Engga juga si ya, karna freelancer jadi kudu cari kesibukan sambilan
buat ngesambung hidup ini, eh…:D Meski yakin klo rejeki kita ga bakalan ketuker
ma orang lain, tapi tetep aja berusaha ya sobat, semangat!
Awal Juni kemarin, aku Alhamdulillah banget dapet kesempatan buat ke
Solo. Setelah sebelumnya ngarep buat liburan di tiga tempat;
Pekalongan-Solo-Jogja. Dan subhanallah walhamdulillah, Allah kabulkan semua
sobat^^.
Perjalan super singkat yang harus mau ga mau dijalani, Cuma sehari aja
disana, itu juga karena menghadiri dan mendampingi sahabat tercinta yang
menggenapkan separuh agamanya, waa..so sweat >< mupeng asli deh,hihi….

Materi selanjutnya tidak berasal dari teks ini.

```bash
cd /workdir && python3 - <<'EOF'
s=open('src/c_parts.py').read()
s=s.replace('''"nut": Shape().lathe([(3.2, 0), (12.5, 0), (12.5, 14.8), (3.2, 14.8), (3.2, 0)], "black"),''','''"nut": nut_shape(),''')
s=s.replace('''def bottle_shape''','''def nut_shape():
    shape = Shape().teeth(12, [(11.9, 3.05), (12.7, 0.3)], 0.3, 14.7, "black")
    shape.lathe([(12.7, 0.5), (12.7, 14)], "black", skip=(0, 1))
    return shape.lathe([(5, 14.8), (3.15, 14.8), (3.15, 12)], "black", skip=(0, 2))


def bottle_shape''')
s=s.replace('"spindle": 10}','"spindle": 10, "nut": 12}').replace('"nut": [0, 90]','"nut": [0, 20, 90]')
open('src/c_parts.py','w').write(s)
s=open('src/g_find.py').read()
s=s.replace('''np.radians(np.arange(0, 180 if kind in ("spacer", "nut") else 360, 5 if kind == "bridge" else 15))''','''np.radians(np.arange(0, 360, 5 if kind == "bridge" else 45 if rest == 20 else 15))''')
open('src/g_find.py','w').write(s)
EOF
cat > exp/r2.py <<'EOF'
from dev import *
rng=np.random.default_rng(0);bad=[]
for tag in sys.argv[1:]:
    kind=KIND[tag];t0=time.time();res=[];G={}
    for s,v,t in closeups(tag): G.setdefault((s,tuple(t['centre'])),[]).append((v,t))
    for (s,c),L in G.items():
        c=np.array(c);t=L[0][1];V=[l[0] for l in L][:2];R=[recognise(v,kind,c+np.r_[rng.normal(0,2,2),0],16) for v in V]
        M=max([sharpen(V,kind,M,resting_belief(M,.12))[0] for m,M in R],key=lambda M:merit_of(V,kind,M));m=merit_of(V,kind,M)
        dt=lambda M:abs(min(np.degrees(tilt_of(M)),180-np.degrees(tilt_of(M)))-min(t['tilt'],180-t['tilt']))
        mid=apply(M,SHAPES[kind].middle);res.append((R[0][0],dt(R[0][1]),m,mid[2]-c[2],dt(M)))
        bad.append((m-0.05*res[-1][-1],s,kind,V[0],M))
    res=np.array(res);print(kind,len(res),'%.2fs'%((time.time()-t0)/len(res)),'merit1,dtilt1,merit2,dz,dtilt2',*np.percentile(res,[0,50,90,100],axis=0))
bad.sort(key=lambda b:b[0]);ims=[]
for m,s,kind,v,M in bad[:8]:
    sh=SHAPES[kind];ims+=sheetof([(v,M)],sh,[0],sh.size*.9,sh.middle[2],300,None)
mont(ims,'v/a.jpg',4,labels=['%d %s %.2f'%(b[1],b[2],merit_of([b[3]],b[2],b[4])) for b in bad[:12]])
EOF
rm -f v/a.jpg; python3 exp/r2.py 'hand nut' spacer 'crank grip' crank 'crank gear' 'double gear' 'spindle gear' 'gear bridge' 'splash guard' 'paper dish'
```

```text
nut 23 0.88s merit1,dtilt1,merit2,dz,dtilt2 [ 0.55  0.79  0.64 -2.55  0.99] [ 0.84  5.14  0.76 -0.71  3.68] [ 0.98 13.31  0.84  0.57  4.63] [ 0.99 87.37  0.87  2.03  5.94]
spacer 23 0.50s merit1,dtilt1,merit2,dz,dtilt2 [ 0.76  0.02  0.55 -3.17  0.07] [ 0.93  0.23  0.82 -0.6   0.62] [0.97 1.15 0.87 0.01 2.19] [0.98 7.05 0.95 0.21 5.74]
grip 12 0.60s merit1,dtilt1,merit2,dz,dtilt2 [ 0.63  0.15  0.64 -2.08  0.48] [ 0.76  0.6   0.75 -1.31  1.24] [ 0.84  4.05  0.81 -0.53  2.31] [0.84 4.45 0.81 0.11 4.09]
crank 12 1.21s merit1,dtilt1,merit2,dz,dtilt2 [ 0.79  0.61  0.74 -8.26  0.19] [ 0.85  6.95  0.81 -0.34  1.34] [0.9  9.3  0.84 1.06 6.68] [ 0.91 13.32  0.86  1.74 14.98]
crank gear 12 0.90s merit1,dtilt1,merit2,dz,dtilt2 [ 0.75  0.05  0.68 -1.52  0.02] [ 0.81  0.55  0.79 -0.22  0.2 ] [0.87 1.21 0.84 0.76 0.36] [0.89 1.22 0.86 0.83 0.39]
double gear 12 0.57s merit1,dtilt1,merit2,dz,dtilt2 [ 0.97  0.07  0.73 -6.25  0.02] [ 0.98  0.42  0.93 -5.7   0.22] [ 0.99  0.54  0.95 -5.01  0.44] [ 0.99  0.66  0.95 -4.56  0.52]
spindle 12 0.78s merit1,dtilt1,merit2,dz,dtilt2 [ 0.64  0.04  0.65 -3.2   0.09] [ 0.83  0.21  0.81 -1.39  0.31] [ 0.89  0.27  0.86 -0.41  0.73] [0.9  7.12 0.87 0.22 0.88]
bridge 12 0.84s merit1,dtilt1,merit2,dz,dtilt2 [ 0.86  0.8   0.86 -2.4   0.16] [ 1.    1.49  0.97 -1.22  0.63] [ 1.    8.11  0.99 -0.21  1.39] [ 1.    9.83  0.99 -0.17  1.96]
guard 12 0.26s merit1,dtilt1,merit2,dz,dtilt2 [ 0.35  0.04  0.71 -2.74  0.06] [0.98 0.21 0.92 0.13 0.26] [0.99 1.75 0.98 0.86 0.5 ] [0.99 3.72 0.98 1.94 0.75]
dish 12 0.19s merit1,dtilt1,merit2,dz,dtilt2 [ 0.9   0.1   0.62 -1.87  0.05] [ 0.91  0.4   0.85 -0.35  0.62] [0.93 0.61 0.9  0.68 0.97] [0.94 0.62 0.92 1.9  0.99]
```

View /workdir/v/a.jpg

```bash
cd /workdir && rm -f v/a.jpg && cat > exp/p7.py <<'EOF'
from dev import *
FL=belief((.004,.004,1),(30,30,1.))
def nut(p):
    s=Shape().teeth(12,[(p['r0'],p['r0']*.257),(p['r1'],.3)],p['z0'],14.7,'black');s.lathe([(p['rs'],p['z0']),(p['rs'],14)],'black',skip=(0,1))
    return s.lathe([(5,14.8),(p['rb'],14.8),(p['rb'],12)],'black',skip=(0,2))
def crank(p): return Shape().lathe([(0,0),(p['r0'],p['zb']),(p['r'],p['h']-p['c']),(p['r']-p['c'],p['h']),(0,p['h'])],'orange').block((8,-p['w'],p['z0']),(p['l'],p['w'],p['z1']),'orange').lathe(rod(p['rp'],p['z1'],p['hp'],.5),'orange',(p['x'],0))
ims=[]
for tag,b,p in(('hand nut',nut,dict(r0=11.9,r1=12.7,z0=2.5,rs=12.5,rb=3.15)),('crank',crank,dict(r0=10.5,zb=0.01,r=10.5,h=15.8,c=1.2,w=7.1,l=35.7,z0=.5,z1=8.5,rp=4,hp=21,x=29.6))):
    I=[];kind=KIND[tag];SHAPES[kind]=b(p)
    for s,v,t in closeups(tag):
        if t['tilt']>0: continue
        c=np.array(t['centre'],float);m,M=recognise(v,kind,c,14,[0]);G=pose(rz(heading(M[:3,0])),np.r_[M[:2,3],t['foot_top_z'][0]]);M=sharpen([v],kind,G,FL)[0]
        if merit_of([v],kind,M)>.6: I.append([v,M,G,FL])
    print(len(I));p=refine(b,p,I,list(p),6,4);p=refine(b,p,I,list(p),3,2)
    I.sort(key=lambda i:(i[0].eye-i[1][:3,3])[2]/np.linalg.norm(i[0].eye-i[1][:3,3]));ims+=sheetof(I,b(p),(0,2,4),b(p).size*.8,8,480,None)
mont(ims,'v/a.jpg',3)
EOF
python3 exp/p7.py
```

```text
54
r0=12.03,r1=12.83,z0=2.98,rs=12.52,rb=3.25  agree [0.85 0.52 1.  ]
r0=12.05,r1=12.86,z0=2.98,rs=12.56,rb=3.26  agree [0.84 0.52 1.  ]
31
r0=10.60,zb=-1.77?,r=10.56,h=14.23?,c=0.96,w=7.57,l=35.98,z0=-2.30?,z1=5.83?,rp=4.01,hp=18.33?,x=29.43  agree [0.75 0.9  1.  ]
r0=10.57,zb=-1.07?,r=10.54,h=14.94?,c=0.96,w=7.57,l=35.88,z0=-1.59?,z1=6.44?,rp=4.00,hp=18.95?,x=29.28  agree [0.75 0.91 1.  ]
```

Gimana ga mupeng coba, pasti yang datang disana juga pada mupeng pengen
nikah :D. Rabu siang berangkat dari Pkl naek bus ke Solo. Alhasil nyampe Solo
uda malem banget ya sekitar jan 8 malem lah. Aku turun di Kerten, tapi apa daya
ya sobat angkotan kuning sudah tak ada. Binggung karna uda janjian dengan teman
di depan Luwes, akhirnya I made a decision buat naek taksi ke Luwes. Dan
ternyata Luwes nya juga masih buka Alhamdulillah. Sambil nunggu teman sampai,
aku hunting “something” di dalam. Dan aku pun tidur di kos
sahabatku…ehmmm….senang….atmosfer yang beda, ketemu teman-teman kos dulu *reuni
uhuiii. Tidur pulas dan nikmat yang sulit di dapat disini ya??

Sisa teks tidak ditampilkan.